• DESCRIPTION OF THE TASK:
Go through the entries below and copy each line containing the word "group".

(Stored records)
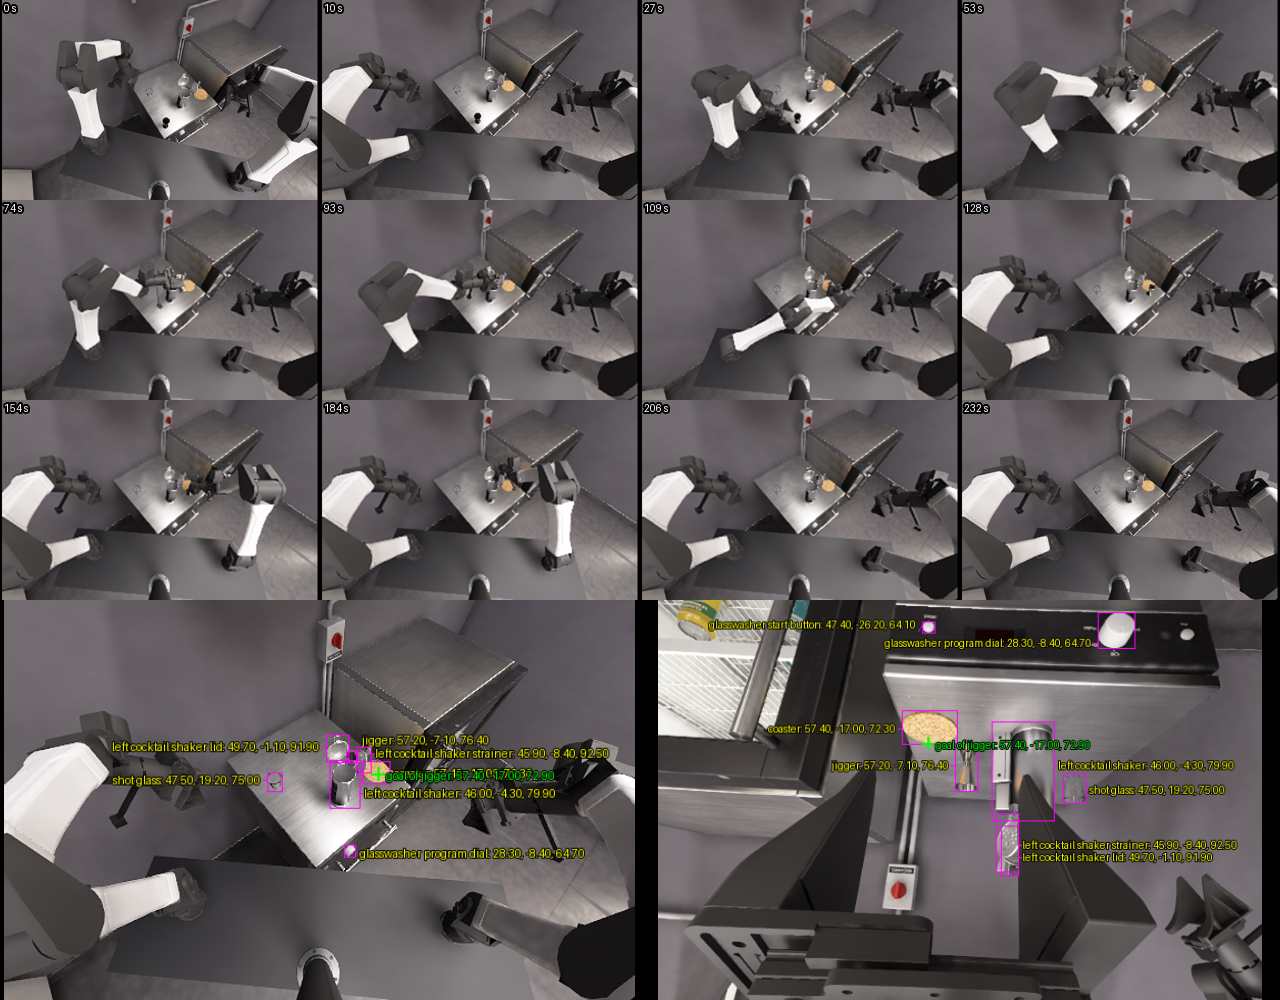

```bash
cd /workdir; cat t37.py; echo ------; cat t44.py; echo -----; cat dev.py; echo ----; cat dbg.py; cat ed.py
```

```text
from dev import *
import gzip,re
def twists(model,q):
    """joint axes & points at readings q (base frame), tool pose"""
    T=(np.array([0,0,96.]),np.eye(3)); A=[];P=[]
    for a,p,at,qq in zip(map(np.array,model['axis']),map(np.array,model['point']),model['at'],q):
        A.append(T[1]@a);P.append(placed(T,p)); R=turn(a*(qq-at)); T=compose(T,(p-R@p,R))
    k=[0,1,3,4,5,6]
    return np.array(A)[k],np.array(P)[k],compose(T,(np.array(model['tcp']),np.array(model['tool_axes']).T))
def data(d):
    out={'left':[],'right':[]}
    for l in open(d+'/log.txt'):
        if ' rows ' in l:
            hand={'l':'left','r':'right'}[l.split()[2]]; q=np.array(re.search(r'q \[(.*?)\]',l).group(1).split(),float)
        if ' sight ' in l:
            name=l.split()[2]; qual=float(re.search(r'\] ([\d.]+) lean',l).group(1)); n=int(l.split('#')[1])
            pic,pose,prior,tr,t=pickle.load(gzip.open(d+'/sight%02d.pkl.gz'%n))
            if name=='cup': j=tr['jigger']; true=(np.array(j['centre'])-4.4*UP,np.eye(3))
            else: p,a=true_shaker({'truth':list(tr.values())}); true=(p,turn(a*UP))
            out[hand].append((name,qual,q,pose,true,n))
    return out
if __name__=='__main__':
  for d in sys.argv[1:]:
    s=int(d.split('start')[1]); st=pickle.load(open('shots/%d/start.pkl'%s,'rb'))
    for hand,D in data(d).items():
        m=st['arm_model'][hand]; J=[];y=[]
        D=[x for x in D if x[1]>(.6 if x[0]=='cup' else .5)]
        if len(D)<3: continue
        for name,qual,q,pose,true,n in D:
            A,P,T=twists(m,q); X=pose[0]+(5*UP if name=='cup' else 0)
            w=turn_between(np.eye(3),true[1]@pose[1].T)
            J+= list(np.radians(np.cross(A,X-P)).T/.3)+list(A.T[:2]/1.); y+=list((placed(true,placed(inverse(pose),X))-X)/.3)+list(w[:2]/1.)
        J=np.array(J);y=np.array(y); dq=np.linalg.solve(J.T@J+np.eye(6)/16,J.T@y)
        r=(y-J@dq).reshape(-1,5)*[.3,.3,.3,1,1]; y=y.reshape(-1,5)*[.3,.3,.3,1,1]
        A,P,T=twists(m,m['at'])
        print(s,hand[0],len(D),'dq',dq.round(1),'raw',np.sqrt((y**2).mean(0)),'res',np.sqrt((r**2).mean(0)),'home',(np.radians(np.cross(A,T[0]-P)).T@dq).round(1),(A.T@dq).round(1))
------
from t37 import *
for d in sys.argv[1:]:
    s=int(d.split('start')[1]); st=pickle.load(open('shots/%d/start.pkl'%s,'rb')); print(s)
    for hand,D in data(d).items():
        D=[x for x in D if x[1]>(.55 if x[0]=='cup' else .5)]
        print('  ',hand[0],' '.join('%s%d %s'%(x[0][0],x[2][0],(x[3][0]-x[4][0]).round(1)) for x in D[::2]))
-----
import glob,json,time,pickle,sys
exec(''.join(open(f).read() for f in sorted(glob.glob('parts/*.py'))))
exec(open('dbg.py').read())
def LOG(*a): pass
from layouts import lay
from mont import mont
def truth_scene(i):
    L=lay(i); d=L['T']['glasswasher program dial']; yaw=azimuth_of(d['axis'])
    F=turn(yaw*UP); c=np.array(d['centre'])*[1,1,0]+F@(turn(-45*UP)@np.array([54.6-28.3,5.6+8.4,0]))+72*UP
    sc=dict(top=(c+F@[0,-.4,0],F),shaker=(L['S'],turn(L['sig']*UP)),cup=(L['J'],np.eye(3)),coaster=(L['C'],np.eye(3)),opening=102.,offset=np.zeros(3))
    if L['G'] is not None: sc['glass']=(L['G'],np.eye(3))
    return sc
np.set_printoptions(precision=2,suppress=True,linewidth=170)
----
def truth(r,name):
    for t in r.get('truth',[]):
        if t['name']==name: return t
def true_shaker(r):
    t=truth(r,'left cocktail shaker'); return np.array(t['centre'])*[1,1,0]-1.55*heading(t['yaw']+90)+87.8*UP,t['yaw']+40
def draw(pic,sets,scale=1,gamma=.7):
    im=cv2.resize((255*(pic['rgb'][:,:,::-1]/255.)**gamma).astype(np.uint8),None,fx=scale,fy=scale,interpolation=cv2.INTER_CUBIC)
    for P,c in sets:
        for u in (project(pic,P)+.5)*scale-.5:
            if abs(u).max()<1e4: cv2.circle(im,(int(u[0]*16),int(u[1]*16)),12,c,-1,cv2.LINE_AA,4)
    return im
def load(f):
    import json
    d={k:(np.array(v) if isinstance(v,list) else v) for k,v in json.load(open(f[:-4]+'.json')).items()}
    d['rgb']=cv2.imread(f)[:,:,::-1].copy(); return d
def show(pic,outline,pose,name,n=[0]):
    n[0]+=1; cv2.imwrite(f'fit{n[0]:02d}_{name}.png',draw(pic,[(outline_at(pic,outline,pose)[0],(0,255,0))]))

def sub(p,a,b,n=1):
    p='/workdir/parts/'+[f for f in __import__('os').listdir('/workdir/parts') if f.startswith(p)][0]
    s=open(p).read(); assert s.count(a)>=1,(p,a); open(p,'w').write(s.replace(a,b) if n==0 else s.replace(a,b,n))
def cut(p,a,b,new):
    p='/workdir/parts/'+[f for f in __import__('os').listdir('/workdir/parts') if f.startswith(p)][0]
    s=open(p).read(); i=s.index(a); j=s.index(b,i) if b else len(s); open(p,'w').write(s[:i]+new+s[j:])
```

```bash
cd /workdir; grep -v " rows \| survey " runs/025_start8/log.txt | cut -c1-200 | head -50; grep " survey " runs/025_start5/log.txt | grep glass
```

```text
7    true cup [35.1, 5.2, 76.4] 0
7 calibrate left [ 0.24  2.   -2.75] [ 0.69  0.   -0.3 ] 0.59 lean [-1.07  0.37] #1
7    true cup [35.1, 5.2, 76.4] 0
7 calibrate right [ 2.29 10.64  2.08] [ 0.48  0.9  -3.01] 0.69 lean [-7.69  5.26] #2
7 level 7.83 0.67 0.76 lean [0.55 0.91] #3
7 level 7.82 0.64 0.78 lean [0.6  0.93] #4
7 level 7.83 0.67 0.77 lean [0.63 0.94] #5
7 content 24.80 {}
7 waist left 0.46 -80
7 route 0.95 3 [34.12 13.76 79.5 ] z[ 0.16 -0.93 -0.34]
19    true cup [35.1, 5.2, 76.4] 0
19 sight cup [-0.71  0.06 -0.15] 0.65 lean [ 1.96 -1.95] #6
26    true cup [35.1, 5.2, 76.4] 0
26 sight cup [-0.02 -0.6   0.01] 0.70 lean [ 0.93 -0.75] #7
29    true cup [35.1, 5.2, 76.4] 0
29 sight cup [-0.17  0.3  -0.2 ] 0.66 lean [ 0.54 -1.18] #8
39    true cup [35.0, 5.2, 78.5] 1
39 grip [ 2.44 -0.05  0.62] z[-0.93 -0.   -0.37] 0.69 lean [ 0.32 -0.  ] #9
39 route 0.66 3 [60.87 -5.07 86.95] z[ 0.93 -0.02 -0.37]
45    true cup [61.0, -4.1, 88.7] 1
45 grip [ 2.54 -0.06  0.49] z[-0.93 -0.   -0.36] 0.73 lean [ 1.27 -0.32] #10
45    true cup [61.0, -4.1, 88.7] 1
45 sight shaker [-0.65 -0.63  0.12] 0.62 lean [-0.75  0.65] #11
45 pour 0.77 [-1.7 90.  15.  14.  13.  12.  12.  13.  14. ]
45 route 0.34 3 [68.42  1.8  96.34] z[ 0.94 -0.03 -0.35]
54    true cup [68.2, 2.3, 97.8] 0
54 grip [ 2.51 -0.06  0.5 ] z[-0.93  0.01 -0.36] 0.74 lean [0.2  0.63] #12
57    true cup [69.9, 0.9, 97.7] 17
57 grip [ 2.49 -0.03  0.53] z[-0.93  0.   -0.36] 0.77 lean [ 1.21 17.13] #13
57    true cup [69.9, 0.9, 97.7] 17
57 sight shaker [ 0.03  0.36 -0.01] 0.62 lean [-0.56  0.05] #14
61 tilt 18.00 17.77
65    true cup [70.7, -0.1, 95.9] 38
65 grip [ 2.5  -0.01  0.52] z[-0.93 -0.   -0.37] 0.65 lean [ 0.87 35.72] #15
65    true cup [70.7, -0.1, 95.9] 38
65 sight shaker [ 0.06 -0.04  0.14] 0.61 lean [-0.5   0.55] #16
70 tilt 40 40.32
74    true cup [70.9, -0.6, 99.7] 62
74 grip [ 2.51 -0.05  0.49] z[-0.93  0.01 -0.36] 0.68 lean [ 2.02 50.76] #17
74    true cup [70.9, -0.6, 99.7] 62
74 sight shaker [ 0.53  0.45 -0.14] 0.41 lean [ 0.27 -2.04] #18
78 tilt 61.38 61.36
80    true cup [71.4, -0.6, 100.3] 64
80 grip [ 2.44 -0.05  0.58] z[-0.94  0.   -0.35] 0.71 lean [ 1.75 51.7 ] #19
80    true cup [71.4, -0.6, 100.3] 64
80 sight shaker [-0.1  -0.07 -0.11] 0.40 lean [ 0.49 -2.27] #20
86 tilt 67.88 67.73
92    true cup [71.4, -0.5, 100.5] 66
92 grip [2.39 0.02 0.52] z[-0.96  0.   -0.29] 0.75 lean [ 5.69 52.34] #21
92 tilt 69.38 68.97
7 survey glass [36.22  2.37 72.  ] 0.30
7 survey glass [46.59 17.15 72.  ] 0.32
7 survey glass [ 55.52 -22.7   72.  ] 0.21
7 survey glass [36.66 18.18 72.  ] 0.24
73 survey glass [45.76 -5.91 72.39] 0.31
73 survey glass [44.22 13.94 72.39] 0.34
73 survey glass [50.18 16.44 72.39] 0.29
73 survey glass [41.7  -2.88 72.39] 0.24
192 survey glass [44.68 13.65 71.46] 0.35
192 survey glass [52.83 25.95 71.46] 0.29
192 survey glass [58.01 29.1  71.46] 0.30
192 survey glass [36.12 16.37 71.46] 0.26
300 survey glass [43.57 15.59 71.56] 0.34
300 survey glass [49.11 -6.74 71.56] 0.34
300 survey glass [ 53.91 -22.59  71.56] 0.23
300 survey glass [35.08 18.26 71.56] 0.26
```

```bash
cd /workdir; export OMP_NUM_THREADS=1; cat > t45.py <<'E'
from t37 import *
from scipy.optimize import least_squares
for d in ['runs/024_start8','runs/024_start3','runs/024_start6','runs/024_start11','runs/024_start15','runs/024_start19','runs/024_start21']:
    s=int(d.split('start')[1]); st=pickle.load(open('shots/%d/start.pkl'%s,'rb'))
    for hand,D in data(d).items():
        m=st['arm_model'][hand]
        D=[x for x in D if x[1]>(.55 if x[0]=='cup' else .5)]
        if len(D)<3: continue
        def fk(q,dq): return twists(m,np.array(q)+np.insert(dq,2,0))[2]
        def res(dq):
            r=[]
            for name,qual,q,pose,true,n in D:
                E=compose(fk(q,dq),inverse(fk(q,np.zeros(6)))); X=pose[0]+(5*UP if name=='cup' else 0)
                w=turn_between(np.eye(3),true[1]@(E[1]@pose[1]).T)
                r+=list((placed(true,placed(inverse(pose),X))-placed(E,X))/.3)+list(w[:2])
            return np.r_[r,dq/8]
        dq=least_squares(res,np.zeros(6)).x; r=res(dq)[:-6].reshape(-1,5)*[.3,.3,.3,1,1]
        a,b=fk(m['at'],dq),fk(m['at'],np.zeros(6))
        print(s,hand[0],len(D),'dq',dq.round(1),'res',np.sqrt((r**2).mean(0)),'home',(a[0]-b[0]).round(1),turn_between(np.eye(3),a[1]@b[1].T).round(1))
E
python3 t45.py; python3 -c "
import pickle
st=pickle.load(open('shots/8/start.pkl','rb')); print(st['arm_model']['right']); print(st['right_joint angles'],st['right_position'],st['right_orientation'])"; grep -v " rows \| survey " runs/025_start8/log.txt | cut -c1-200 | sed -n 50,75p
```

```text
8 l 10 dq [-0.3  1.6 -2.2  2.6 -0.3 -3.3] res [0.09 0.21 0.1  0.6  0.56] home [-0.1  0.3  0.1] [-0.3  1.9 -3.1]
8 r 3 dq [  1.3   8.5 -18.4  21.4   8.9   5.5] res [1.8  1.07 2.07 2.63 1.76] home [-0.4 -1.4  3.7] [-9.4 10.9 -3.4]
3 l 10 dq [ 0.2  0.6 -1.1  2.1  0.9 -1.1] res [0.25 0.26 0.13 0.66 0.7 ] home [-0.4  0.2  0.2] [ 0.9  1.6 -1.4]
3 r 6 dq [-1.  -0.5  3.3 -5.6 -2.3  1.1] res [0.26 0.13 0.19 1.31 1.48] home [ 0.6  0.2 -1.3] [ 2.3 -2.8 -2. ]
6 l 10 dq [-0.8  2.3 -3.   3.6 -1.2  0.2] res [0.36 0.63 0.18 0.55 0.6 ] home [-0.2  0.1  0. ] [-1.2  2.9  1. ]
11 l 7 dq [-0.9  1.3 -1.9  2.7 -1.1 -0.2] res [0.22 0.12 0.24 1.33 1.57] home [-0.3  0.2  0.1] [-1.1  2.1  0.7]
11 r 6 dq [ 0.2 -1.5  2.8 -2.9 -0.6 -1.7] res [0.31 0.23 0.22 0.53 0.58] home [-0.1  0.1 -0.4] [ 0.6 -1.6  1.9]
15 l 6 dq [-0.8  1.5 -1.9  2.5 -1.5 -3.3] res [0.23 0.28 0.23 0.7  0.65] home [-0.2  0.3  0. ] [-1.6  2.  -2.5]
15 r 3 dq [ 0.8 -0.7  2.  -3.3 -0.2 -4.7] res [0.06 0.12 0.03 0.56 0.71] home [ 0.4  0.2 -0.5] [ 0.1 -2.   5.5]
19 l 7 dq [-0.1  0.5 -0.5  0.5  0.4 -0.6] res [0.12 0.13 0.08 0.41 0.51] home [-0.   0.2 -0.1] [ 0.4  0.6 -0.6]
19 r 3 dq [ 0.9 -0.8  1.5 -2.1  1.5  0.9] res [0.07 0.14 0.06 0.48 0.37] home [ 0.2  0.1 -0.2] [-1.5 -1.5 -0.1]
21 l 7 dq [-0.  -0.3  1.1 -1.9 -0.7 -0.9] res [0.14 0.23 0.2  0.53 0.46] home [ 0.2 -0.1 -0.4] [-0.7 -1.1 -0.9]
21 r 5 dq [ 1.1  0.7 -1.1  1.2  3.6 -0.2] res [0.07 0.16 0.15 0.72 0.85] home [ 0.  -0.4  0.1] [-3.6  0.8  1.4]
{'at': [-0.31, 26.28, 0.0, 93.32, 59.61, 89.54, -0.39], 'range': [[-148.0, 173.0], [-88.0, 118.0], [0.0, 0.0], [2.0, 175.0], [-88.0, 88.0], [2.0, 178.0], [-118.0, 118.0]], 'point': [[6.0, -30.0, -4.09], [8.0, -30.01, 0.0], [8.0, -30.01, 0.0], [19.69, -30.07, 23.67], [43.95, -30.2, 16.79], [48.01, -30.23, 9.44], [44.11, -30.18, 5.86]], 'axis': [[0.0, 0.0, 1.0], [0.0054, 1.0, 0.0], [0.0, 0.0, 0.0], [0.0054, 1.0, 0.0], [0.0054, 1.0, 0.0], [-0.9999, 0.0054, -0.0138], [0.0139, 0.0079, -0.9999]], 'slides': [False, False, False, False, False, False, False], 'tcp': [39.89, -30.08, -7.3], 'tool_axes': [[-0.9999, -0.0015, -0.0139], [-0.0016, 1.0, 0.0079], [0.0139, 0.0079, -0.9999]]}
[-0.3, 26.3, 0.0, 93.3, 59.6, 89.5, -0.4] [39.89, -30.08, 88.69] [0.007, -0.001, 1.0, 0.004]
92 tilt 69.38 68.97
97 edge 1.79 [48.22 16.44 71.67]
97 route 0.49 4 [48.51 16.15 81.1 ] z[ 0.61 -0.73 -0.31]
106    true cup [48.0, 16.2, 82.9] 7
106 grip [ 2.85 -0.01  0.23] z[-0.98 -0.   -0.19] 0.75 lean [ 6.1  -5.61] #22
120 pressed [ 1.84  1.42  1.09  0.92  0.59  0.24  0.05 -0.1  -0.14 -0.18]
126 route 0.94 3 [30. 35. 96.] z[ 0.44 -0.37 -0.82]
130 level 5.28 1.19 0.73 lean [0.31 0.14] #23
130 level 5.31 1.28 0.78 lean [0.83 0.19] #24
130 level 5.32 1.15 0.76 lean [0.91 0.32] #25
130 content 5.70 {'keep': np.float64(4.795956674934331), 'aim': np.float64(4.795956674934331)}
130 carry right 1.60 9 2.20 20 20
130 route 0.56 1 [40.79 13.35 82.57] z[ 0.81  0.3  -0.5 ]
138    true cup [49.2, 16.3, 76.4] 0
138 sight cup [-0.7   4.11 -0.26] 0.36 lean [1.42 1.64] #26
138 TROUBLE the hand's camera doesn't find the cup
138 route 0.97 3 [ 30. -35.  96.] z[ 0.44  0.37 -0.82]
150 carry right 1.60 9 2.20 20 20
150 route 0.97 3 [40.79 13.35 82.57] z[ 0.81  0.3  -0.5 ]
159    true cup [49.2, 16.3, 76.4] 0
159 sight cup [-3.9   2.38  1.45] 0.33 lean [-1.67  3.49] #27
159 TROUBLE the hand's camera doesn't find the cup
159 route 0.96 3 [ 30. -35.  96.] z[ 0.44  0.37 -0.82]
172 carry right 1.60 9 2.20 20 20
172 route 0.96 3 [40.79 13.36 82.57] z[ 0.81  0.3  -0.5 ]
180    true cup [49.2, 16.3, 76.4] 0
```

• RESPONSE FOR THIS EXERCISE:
            hand={'l':'left','r':'right'}[l.split()[2]]; q=np.array(re.search(r'q \[(.*?)\]',l).group(1).split(),float)
            name=l.split()[2]; qual=float(re.search(r'\] ([\d.]+) lean',l).group(1)); n=int(l.split('#')[1])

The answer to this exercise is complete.